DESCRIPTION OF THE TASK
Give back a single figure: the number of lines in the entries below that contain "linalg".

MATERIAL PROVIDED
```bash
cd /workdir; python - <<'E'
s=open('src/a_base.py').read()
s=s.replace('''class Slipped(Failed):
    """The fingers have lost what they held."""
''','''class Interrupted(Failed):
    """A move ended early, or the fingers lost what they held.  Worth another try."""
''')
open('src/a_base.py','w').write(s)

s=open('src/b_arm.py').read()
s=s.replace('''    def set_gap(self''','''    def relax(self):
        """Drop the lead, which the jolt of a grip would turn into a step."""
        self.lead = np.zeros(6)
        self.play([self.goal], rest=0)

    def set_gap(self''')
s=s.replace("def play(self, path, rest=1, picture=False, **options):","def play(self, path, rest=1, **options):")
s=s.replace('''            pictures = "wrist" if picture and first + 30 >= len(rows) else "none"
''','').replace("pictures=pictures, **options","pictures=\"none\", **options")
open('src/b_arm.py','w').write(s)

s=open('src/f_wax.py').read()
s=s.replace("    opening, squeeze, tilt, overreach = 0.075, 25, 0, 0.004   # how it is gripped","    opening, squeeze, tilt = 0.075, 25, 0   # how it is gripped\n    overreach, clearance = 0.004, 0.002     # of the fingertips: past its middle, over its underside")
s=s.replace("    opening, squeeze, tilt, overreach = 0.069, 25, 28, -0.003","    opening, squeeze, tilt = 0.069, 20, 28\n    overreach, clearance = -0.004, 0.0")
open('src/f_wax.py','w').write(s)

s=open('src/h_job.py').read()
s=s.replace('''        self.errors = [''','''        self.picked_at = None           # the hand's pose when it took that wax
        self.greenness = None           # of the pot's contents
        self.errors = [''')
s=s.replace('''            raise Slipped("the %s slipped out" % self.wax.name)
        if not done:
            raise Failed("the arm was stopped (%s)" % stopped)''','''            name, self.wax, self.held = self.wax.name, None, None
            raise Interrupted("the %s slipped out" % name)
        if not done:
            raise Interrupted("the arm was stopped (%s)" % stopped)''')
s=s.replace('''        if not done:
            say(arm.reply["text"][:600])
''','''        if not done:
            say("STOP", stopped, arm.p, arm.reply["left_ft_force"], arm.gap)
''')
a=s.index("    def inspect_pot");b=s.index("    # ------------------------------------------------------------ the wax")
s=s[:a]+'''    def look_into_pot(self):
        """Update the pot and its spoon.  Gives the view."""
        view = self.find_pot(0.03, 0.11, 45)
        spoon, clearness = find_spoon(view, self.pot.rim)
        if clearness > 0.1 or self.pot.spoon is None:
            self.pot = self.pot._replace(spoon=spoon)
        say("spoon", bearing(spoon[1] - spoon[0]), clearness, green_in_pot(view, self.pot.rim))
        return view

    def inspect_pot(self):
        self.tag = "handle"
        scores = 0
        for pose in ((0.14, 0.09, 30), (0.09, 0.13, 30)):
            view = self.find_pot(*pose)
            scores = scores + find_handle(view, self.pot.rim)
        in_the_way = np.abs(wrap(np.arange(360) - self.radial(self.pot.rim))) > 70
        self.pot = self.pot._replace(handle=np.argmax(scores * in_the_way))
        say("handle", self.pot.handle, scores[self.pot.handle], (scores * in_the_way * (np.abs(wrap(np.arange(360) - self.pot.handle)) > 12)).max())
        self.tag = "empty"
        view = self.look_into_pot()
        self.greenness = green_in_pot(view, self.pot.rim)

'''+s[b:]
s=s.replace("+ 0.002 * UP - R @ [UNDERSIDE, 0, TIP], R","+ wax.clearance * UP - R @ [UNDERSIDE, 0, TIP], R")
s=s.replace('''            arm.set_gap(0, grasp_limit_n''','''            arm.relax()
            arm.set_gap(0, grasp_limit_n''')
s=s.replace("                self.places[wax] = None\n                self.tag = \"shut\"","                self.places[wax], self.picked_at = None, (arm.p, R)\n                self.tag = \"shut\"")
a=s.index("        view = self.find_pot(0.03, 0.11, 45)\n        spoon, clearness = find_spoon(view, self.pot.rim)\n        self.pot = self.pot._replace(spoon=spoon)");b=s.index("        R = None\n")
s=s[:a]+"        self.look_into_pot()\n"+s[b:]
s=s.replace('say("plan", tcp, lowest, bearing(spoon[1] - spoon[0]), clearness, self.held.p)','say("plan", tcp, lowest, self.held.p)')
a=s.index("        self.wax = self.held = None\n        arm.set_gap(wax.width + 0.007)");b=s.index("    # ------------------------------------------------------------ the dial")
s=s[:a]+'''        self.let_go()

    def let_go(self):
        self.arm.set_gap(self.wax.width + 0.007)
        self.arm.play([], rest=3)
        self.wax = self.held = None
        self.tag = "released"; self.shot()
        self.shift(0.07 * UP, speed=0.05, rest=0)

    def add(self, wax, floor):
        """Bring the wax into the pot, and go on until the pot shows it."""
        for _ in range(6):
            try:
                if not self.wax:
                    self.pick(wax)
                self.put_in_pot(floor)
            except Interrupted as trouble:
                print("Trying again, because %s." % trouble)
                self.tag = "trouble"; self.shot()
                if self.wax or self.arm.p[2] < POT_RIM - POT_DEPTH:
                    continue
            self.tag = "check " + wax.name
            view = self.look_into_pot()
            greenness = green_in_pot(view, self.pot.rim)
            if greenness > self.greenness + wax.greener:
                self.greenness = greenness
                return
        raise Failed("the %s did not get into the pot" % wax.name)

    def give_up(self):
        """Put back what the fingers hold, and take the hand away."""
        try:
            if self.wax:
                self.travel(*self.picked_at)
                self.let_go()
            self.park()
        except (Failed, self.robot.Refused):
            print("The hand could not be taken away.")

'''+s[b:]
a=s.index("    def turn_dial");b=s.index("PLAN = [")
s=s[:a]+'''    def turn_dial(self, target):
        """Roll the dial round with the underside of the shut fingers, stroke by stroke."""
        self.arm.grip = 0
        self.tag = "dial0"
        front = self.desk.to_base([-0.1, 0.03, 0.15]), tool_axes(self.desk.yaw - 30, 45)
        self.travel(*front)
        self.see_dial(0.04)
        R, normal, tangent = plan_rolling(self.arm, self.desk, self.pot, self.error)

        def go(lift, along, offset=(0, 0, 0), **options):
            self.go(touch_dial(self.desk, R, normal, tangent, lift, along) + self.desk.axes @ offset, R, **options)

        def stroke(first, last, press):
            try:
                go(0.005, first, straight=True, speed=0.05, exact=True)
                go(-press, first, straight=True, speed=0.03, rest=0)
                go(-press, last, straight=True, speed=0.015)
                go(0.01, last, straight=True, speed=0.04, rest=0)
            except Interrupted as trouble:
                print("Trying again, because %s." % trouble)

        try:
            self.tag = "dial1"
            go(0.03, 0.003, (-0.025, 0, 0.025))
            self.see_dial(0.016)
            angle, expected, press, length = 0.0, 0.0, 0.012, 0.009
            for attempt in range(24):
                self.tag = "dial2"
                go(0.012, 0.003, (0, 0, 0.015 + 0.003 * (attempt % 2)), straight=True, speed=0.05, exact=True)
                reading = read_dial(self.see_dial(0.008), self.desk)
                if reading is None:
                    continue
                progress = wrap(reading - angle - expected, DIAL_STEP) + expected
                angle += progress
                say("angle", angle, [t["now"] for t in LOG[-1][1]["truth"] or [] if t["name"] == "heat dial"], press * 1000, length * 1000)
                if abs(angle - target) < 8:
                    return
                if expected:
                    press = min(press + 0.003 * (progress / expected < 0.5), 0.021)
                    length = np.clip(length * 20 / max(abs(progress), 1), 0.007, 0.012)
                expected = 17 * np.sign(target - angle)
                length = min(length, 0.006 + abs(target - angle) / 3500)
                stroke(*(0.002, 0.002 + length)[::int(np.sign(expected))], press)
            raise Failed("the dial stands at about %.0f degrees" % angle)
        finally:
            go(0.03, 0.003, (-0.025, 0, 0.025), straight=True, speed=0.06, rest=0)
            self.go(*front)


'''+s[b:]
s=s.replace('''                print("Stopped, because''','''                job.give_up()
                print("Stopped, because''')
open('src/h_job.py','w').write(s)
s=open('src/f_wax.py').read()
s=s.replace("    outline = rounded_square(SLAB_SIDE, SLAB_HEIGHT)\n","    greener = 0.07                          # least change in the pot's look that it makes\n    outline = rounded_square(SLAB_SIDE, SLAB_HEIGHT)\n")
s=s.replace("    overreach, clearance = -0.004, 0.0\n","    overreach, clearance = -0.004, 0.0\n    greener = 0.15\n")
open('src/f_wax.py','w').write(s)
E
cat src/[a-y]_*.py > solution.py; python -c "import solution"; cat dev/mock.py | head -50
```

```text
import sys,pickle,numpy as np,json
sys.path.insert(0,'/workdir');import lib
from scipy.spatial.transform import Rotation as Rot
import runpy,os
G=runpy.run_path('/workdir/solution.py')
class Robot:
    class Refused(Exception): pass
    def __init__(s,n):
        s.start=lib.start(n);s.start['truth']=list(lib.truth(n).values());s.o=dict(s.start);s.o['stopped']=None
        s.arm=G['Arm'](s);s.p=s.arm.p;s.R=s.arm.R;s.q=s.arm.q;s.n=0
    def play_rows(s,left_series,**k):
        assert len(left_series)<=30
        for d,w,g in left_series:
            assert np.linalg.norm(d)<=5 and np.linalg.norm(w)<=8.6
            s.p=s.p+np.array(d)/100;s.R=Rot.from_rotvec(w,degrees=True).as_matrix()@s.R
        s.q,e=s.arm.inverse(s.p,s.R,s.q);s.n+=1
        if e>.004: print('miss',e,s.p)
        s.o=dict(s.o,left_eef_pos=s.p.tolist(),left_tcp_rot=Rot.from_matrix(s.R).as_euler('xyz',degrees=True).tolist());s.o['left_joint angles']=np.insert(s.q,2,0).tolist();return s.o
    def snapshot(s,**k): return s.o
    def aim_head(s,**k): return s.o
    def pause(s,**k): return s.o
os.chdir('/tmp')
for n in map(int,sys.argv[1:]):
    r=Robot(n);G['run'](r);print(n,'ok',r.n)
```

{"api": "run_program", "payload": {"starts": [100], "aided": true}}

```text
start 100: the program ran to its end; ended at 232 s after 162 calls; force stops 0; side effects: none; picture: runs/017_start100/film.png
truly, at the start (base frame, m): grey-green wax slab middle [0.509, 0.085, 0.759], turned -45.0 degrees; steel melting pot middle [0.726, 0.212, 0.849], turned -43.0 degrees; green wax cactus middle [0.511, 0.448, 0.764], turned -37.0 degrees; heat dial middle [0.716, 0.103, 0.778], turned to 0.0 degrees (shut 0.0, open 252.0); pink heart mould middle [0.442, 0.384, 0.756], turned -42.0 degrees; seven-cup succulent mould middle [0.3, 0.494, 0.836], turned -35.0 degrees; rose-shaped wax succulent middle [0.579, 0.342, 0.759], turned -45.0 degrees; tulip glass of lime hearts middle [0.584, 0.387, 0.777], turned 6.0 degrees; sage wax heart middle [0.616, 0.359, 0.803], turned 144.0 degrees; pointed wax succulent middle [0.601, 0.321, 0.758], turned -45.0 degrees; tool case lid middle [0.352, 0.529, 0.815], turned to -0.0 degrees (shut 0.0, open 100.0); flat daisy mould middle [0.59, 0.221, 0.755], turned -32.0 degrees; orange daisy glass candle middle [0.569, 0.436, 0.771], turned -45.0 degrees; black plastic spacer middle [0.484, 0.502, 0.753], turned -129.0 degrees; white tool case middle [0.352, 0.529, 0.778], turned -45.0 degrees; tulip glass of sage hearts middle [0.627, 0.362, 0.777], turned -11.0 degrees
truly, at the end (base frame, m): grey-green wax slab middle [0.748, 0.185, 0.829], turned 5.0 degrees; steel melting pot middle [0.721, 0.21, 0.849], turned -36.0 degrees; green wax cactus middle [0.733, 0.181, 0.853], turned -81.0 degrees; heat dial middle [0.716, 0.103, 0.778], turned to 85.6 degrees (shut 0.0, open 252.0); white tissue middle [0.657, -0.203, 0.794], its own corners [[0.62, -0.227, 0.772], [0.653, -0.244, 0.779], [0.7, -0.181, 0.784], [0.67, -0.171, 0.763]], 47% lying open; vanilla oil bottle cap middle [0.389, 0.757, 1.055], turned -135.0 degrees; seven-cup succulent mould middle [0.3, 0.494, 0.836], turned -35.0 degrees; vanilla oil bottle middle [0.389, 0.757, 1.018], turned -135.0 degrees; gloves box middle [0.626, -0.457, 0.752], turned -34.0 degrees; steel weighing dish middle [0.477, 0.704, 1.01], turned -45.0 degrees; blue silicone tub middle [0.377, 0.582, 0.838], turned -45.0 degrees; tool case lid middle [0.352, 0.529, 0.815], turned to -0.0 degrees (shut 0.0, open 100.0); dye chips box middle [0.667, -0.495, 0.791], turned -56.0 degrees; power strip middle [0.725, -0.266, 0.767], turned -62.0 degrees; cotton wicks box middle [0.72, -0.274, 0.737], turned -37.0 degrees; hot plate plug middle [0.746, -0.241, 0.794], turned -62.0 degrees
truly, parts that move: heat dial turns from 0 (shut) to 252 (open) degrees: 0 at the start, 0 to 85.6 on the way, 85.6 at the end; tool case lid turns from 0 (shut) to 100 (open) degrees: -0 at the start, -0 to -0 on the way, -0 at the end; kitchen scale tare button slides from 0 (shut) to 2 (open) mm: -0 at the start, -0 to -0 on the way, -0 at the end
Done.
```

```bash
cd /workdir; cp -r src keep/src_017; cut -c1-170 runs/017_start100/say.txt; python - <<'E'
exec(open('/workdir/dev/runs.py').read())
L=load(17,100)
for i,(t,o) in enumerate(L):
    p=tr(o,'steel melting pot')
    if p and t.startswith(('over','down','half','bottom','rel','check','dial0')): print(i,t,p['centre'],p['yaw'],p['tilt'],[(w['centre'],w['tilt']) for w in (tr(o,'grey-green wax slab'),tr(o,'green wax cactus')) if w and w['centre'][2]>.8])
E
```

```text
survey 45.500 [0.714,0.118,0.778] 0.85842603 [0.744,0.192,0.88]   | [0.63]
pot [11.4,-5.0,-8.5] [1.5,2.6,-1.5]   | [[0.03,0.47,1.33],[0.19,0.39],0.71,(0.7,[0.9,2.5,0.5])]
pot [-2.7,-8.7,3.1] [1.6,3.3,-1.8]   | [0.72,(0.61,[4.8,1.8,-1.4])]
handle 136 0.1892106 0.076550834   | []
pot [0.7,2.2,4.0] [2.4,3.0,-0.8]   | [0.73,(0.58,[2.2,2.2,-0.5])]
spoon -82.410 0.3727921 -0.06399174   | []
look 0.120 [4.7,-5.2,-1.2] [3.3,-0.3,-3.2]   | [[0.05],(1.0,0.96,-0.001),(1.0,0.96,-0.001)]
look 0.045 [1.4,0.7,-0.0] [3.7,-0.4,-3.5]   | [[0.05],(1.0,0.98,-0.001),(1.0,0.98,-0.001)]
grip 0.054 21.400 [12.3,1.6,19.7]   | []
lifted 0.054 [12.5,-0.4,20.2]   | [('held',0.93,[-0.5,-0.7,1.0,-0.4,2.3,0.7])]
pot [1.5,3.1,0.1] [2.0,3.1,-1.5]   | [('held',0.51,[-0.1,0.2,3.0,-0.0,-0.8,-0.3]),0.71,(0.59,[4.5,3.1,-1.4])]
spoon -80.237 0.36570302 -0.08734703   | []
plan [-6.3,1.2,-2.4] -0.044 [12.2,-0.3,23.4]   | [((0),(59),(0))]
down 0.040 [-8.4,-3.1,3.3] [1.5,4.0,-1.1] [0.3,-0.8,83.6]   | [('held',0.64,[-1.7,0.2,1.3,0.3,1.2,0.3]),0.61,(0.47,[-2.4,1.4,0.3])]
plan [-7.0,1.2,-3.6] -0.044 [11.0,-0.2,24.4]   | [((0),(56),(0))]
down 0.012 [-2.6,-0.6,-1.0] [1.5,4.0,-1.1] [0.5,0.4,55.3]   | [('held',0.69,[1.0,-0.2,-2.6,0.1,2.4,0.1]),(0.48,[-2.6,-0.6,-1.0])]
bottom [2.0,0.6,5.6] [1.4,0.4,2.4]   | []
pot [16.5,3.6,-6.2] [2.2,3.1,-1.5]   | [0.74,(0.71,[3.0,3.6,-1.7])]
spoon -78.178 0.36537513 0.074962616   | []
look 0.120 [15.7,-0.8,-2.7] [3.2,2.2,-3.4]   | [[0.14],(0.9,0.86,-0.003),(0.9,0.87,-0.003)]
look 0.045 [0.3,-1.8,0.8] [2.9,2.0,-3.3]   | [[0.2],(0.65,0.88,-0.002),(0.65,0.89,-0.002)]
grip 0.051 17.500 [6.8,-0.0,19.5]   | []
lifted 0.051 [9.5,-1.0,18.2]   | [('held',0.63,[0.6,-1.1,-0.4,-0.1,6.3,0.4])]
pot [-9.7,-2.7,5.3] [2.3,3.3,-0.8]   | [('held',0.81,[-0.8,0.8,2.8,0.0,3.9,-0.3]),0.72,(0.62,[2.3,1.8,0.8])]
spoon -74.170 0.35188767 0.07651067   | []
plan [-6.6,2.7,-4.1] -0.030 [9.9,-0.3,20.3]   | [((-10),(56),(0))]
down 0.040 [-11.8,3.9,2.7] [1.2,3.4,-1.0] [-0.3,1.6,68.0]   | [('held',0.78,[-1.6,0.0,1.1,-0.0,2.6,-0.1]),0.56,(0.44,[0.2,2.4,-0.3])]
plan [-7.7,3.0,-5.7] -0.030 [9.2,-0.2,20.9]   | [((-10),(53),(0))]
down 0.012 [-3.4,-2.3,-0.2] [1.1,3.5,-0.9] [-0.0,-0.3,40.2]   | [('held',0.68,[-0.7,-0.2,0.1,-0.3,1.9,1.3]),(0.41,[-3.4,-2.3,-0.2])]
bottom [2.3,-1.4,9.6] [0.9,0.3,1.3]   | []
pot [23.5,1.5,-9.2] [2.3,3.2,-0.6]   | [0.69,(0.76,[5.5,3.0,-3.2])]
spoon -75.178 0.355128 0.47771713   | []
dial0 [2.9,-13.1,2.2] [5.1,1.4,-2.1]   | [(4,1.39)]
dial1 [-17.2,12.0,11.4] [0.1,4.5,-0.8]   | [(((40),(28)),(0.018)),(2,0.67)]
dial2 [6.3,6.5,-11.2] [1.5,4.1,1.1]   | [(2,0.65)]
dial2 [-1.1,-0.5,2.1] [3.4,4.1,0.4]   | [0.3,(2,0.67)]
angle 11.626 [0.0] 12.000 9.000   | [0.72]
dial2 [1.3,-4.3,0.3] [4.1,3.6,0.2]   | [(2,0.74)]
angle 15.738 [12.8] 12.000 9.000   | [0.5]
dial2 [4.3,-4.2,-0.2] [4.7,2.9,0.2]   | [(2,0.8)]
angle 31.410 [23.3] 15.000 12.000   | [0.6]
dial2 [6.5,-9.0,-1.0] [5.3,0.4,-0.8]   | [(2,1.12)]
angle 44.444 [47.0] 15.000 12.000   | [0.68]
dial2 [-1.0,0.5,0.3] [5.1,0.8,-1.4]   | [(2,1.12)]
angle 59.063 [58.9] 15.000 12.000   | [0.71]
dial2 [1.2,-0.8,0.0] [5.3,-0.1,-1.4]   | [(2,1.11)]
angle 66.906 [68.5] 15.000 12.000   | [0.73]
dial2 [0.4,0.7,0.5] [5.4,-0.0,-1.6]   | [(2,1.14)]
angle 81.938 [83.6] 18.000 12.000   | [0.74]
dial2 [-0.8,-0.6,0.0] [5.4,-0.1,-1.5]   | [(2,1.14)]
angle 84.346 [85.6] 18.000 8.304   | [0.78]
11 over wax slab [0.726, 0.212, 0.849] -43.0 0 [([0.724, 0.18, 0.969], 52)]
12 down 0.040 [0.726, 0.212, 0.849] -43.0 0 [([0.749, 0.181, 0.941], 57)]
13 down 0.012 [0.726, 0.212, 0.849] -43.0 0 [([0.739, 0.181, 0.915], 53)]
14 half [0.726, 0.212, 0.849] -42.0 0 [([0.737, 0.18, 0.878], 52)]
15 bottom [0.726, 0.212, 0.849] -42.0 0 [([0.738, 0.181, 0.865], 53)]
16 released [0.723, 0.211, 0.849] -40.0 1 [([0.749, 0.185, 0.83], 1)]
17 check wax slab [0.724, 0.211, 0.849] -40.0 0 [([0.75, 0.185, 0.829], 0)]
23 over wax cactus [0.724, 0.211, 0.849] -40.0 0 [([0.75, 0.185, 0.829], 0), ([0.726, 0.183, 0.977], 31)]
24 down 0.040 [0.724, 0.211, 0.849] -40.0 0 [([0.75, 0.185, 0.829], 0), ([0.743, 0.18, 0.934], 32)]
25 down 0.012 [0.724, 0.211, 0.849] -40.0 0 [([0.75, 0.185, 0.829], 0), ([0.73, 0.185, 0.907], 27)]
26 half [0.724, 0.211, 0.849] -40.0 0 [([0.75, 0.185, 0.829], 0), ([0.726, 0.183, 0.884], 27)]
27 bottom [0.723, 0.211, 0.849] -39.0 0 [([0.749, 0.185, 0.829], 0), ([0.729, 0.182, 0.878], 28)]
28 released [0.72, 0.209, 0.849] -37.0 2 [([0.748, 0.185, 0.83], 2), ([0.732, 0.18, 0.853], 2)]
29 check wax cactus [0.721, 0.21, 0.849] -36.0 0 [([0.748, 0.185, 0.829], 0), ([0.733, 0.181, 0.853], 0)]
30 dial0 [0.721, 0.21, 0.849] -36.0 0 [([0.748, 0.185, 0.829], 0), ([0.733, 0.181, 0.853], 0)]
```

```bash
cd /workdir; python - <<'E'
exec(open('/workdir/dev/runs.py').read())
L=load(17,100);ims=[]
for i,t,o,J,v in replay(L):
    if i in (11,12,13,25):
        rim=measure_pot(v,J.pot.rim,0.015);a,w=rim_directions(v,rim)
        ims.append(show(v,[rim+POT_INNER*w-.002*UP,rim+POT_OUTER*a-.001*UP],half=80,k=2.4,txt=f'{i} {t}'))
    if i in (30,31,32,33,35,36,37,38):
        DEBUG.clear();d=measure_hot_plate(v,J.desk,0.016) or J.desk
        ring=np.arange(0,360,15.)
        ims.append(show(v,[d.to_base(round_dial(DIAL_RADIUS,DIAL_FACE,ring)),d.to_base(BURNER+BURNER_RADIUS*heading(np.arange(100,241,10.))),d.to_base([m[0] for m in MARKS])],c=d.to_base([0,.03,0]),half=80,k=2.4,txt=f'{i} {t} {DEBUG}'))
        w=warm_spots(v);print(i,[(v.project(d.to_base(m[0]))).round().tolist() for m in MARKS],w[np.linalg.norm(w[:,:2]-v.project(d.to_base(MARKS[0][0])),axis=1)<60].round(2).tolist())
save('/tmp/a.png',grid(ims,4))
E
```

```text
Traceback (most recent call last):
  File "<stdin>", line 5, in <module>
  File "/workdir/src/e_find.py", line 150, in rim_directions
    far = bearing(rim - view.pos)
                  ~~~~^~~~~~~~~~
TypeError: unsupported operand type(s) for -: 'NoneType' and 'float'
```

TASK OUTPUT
2